Handelen als vroeger, enkele keren met de fiets weg brengen en toch goed spelen kan echt niet meer. Hoe ver en hoe vaak je moet ‘rijden’ is dus afhankelijk van de situatie (trainen aan huis). Mensen die weinig verliezen kennen en streken waar de verliezen minder zijn hebben een boodschap. De Bruijn is zo iemand, Zuid Holland is zo’n streek.

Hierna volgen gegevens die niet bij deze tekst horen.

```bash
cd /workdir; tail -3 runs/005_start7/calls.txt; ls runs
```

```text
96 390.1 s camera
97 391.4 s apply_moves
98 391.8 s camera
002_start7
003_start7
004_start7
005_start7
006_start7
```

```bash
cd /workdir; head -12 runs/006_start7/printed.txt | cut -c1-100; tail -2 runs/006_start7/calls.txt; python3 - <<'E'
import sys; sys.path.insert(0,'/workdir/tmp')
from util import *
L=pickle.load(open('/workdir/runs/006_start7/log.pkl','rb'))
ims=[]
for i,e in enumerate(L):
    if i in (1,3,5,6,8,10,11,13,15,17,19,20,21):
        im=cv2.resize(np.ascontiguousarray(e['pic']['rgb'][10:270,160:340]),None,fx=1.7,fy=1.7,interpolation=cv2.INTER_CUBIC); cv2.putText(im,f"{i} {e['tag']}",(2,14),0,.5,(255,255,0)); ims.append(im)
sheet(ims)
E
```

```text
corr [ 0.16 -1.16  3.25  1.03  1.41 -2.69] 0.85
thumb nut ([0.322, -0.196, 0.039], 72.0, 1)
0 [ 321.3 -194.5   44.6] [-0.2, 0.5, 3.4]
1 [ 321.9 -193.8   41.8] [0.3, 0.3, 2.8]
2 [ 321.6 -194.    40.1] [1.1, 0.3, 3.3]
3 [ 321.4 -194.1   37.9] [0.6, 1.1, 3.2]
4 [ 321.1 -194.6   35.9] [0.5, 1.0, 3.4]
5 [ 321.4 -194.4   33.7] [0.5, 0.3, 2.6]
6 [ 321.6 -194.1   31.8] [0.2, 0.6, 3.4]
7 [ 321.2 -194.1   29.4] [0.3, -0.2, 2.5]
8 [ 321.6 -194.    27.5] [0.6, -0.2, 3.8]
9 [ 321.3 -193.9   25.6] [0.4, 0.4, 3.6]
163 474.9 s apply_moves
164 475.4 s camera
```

Nu zijn er nergens zo veel leervluchten voor jongen als daar. Toeval? Dan was het uitbreken van de tweede wereldoorlog ook toeval. De specialisten propageren niet om ver te rijden maar wel veelvuldig. En nu komen we bij waar we heen willen.

 VAN GROOT BELANG

Enkele bezorgde mensen in Rayon 4 zagen die verschillen tussen Zuid Holland en Brabant en kwamen in actie. Na enkele bijeenkomsten met prominente spelers en in goed overleg met de Afdeling is besloten ook de liefhebbers in Brabant 2000 dit jaar veelvuldig de gelegenheid te bieden op te leren, zonder dat ze zelf tanken benzine leeg moeten rijden. De duiven zullen VEELVULDIG door Bauwens (gespecialiseerd in het vervoer van duiven) op verzamelpunten worden opgehaald.

En wie denkt dat die verliezen een goede selectie zijn moet snel uit dromenland gehaald worden. Talloos immers zijn de voorbeelden van duiven die verloren gingen, opgehaald werden en zich ontpopten tot weergaloze vliegers.

 EN NU    

Of het project gaat slagen is afhankelijk van de deelname. Brabanders hebben niet die gedrevenheid van Zuid Hollanders dus zal er een andere mindset moeten komen. ‘Enthousiasmeren’ heet dat tegenwoordig. Want met stil zitten, niets doen en laten zoals het was, zal er niets veranderen. En vanzelfsprekend zal het project een kort leven beschoren zijn bij weinig belangstelling. Omdat niet iedereen de mogelijkheid en/of tijd heeft om zijn jonge duiven naar een centraal punt te brengen past SAAMHORIGHEID. De koppen bij elkaar steken en de duiven van sportgenoten mee nemen.

 TOT SLOT

Specialisten als J v d Putten, Falco Ebben, Henri van Doorn, W de Bruijn pleiten allemaal voor vroeg en veelvuldig lappen over kortere afstanden.  Natuurlijk is het probleem dan niet meteen opgelost. Zo verloor J v d Putten afgelopen jaar 25 van de 50 jongen die al zes keer gelapt waren uit alle richtingen.

We hebben niet de illusie het probleem op te lossen, waar we naar streven is MINDER verliezen, zoals dus in Zuid Holland.

Eyerkamp nog: ‘Ook wij verliezen zoals iedereen in Afdeling 8 veel jongen. Maar hier zijn de sprongen de eerste vluchten veel te groot.’ Ook dat zal dit jaar dus in Brabant 2000 anders zijn.